Description
Esta publicación está disponible en:
Ingredients
- 500g tuna steak
- 600ml tomato juice
- 100ml vodka
- ½ lemon juice
- a few Tabasco drops
- a few drops of Lee and Perrins sauce
- 8g agar- agar
- 200ml water
- n/q wasabi
- 2 gelatin sheets (hydrated)
- a few celery leaves
Preparation
- Mix the tomato juice with vodka, lemon juice, Tabasco and Perrin’s sauce. Bring to the boil then add the agar agar, mix well and allow to boil for 1 minute, whiz through the mixer. Reserve a small portion and put the rest into a mould lined with cling film (approximately 1cm deep), keep in the refrigerator until set.
- With a syringe, take the reserved bloody Mary and add drops into a container of cold water, then drain the water and set aside with a small amount of olive oil. Take 200ml of water and add wasabi to taste heat and dilute the gelatin, place in the refrigerator until set.

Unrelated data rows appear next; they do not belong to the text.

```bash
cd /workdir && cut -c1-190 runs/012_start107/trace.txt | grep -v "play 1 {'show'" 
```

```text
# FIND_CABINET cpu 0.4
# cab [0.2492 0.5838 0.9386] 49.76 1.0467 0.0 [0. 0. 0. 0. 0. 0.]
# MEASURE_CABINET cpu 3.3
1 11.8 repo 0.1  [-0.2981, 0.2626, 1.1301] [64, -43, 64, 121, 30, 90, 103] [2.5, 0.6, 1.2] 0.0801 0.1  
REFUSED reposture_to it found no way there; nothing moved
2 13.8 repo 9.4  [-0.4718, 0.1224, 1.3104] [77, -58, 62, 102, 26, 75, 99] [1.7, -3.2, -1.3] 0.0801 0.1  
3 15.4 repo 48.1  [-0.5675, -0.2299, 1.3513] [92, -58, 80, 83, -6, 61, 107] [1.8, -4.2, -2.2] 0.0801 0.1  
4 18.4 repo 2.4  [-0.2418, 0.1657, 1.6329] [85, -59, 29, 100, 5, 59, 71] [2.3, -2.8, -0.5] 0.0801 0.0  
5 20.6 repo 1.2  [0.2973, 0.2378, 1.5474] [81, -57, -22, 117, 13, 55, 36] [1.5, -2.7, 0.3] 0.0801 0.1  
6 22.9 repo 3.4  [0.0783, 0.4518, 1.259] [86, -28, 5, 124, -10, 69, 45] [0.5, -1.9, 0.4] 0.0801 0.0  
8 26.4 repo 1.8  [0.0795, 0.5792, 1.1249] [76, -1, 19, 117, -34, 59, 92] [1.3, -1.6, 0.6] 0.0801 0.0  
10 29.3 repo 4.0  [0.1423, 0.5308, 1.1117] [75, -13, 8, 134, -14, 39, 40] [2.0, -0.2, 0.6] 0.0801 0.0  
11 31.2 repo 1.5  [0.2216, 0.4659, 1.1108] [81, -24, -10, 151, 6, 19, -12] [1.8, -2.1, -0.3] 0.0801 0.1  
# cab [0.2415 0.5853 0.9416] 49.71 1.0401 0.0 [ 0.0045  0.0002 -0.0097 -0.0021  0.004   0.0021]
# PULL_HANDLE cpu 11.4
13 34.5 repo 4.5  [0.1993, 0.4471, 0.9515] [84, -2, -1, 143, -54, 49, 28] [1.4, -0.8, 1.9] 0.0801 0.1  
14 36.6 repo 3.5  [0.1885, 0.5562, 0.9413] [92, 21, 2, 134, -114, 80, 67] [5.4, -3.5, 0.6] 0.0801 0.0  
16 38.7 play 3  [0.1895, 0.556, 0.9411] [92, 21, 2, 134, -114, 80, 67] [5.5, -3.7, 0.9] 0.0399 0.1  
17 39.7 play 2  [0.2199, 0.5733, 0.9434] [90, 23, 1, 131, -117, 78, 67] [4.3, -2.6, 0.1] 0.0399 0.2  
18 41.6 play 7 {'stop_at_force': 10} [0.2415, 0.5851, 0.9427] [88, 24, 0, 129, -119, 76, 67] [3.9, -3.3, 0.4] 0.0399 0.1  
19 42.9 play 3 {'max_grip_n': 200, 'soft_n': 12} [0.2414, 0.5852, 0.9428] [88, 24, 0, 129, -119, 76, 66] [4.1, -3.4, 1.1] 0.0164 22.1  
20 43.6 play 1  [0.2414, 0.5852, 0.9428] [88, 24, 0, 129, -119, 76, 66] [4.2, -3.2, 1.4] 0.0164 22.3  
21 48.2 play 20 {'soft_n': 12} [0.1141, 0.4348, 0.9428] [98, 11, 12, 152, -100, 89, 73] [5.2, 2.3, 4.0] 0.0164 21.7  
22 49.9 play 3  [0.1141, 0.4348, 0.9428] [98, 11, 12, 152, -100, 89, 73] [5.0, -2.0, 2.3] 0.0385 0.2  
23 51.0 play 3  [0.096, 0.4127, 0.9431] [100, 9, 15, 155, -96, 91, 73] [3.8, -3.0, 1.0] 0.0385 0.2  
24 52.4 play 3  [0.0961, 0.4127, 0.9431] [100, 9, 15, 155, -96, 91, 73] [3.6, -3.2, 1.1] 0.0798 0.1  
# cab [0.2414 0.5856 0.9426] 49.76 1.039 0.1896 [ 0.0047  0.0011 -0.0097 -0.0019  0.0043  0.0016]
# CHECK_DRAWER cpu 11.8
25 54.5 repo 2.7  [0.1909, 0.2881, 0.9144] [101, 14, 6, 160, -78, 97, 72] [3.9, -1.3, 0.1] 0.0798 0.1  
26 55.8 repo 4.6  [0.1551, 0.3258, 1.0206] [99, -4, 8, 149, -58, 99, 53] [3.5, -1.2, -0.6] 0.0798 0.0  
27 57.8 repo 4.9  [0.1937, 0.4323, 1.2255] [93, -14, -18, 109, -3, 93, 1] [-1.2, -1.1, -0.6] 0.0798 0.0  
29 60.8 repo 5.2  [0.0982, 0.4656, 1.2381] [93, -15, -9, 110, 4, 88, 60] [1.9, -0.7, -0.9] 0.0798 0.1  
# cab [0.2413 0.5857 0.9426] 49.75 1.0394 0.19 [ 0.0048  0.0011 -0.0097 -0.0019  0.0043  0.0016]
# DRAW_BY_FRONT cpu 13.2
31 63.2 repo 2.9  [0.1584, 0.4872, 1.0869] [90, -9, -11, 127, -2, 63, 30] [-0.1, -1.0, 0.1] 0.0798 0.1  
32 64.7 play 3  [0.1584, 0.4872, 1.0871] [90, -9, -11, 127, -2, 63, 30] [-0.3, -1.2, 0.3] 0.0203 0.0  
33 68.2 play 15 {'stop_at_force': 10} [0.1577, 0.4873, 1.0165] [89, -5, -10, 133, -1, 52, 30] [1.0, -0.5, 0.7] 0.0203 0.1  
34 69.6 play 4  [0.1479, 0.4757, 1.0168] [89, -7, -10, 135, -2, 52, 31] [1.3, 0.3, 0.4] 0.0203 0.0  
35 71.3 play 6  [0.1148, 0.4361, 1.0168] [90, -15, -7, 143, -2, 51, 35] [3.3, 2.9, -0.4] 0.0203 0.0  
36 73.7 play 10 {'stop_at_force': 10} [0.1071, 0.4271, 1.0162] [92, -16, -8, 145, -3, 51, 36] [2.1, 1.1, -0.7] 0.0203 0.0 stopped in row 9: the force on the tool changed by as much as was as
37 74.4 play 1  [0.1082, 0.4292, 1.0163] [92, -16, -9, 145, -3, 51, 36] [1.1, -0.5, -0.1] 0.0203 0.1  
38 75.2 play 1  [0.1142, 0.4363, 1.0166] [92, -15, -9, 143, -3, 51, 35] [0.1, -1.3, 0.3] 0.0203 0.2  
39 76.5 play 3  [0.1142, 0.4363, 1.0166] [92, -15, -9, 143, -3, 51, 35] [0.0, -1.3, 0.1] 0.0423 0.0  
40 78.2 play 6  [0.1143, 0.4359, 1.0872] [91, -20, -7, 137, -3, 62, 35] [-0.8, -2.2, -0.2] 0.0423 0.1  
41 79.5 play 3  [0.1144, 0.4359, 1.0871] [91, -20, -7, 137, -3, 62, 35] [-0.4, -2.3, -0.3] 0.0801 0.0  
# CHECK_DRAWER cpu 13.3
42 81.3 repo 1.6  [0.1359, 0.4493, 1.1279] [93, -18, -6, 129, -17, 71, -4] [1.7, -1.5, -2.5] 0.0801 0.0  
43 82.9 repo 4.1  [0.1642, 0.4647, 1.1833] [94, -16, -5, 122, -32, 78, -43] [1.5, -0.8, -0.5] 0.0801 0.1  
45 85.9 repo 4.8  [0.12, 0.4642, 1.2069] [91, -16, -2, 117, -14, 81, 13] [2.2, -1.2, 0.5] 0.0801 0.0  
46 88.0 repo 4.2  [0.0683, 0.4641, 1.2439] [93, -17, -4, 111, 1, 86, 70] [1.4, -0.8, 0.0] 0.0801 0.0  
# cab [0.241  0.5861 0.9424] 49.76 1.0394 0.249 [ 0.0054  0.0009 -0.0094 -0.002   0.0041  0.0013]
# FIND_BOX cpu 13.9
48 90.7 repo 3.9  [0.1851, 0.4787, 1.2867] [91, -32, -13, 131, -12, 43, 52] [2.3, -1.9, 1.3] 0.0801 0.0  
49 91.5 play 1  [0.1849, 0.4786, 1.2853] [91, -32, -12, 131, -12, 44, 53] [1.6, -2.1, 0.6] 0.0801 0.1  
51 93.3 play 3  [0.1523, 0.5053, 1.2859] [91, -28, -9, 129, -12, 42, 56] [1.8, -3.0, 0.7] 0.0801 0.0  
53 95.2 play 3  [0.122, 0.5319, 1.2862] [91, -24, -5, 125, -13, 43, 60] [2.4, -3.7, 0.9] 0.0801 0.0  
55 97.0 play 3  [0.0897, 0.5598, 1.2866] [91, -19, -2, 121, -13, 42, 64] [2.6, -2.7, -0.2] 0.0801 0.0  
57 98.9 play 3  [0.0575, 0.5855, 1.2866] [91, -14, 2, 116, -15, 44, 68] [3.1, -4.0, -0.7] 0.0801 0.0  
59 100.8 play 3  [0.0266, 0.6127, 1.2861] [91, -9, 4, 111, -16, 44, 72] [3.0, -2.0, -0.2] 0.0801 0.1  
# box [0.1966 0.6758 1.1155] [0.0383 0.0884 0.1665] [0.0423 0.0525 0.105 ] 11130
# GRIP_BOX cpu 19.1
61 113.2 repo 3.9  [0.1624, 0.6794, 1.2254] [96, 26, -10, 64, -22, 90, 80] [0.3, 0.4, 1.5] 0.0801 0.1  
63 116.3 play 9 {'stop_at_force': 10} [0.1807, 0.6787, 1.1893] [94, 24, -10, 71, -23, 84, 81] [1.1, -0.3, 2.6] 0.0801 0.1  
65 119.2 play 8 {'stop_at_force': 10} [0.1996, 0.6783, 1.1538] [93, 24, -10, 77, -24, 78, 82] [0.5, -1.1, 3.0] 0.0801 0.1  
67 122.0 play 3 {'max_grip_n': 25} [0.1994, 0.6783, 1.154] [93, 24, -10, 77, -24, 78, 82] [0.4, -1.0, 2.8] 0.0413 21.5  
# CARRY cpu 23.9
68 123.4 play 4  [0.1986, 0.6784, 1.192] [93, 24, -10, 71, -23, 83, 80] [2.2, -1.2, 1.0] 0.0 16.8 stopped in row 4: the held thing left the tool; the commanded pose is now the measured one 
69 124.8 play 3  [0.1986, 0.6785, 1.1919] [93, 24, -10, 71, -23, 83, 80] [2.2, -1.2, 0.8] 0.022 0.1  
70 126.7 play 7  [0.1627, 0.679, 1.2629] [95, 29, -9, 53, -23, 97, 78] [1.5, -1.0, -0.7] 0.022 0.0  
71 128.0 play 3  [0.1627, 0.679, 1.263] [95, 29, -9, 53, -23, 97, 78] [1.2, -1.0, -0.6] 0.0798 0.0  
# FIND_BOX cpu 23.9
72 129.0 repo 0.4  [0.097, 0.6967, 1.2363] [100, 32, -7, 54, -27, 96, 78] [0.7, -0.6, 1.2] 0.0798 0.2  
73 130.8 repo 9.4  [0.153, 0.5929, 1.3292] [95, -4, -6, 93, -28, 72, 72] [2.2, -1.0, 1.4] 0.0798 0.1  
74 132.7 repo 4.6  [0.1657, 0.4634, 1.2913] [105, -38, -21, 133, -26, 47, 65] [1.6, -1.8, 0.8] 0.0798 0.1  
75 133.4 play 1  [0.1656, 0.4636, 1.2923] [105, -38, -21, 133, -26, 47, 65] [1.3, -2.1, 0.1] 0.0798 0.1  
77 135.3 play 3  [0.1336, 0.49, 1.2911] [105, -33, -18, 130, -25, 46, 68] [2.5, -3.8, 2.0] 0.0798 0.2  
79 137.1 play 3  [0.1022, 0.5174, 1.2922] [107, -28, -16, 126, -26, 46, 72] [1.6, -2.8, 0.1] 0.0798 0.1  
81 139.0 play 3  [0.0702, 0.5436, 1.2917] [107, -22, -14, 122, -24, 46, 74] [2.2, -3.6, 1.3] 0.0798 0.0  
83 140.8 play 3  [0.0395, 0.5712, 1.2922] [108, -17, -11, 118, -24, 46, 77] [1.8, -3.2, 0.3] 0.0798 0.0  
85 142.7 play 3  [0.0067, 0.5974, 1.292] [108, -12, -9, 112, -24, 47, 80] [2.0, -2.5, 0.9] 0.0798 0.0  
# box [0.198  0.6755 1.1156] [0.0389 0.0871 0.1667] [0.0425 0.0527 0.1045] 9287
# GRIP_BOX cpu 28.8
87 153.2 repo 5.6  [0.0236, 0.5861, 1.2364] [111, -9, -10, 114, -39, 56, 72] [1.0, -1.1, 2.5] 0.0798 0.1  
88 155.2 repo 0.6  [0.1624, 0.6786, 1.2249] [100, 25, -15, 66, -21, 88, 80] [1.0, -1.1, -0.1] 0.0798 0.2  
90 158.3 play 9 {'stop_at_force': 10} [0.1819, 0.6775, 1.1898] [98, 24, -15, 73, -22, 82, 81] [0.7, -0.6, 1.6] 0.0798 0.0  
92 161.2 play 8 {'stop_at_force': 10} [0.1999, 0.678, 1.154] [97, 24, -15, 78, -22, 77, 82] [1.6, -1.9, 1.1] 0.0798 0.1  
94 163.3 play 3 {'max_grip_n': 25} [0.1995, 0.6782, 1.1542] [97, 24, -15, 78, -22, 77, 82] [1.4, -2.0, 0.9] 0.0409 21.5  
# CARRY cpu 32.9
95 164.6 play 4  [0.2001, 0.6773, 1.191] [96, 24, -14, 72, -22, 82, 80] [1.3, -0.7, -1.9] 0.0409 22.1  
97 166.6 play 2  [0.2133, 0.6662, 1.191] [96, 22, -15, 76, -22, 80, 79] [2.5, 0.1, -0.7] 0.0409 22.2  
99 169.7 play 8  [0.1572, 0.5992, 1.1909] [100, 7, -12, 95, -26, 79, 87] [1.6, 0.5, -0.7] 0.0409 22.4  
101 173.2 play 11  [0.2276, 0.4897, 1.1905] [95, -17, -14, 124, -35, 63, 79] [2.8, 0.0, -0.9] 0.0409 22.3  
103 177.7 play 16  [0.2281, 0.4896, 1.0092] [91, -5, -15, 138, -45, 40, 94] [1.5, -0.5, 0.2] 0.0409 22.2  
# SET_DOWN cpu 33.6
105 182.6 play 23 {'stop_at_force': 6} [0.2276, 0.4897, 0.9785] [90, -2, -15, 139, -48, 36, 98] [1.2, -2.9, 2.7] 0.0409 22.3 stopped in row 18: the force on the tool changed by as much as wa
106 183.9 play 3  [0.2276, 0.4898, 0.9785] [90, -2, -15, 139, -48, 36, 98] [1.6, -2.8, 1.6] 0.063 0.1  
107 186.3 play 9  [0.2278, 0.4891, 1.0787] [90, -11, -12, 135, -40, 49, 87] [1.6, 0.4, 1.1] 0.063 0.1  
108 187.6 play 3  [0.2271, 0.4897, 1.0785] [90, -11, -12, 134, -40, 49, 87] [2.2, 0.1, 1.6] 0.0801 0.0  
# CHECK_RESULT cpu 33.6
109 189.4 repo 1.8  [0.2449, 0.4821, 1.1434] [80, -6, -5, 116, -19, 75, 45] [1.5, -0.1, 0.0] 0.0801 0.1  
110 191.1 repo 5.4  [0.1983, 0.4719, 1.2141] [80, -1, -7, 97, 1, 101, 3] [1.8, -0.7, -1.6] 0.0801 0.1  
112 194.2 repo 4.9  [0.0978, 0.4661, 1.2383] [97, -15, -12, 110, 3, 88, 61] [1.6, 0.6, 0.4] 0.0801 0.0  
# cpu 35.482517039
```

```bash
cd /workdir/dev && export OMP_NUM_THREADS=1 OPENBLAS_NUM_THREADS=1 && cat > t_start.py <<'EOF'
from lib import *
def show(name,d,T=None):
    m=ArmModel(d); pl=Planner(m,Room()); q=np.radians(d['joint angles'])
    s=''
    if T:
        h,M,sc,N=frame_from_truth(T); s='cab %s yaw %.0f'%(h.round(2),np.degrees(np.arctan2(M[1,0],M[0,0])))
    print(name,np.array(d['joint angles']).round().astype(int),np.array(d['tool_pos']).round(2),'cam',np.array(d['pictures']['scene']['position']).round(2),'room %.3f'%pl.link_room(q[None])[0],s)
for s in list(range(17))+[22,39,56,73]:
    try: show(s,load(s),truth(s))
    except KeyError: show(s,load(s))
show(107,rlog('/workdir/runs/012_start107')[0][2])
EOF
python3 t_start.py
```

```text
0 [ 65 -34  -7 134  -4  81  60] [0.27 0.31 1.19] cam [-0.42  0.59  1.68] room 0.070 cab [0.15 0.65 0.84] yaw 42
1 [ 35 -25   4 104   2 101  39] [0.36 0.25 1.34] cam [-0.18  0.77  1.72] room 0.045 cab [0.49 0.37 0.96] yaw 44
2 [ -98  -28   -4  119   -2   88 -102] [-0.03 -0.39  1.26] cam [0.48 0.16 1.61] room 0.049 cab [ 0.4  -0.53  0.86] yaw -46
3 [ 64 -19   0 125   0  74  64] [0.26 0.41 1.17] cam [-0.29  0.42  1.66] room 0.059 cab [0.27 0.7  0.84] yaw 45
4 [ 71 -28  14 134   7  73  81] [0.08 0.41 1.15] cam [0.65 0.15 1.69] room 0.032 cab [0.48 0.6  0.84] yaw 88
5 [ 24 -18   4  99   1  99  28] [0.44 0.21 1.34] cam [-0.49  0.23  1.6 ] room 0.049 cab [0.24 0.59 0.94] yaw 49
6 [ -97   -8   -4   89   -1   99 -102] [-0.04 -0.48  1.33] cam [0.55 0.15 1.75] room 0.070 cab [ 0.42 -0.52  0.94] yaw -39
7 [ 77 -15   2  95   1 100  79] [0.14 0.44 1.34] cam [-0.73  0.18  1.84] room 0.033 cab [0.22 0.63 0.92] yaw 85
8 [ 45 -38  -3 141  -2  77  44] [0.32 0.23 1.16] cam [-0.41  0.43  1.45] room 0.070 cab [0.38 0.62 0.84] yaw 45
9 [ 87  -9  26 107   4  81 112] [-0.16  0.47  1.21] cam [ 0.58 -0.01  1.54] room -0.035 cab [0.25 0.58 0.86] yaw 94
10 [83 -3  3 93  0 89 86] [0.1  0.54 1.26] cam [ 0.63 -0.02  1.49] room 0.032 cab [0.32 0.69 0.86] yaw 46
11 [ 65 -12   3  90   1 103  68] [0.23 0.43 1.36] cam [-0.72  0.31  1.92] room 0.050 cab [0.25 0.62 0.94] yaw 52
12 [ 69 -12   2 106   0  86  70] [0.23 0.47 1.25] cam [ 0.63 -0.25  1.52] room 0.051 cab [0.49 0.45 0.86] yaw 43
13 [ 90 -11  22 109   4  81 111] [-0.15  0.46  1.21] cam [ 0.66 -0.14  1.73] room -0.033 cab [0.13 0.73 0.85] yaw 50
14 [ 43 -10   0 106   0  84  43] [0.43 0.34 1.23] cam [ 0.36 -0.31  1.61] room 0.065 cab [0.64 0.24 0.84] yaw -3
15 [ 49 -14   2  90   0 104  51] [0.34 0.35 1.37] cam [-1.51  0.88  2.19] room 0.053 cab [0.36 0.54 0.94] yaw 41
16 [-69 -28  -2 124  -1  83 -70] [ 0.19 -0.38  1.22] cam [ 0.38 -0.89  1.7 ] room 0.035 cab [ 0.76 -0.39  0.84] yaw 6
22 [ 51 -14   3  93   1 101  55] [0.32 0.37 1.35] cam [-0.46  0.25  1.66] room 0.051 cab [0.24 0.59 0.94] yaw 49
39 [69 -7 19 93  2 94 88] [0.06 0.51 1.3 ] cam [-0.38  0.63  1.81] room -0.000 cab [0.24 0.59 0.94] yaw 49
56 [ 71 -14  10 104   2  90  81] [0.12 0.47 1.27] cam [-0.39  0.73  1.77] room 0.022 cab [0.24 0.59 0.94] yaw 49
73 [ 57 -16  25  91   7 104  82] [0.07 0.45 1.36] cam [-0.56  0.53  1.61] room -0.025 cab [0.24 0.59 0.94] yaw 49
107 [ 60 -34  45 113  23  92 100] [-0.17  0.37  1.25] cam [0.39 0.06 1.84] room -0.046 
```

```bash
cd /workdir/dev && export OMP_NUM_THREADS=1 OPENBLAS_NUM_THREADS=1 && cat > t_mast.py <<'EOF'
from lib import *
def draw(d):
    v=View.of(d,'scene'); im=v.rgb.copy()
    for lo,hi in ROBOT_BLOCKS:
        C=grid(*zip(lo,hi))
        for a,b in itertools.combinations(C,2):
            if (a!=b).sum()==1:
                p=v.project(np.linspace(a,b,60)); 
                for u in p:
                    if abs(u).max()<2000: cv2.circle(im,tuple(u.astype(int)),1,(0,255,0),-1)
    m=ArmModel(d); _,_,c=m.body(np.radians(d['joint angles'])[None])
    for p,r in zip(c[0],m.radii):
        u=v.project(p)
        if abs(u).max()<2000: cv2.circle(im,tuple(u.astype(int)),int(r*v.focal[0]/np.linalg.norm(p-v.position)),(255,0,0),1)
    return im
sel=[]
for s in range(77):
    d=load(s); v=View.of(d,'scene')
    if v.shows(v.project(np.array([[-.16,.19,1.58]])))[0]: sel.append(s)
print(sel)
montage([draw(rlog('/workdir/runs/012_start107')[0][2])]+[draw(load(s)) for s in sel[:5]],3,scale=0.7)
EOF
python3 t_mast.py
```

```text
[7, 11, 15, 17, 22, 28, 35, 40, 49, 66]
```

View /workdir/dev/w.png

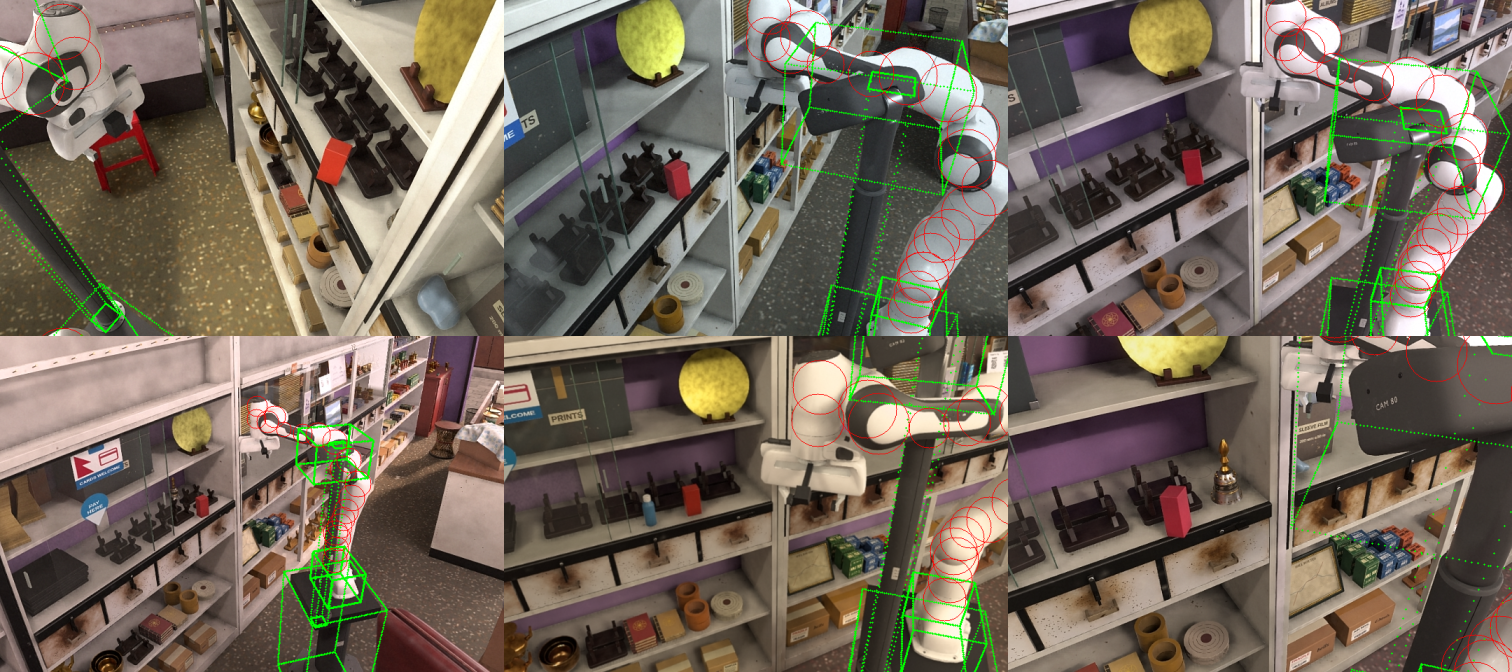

- Take the bloody Mary out of the mould and cut into 4 rectangles, heat for a few seconds in the oven at 160 º. Cut the tuna into 4 blocks, season and sear them in a pan one minute on each side ensuring that the center remains raw, cut into slices and place it on the bloody Mary; with a little spoon, take the wasabi jelly balls and place them alongside the bloody Mary drops. Serve with a few celery leaves.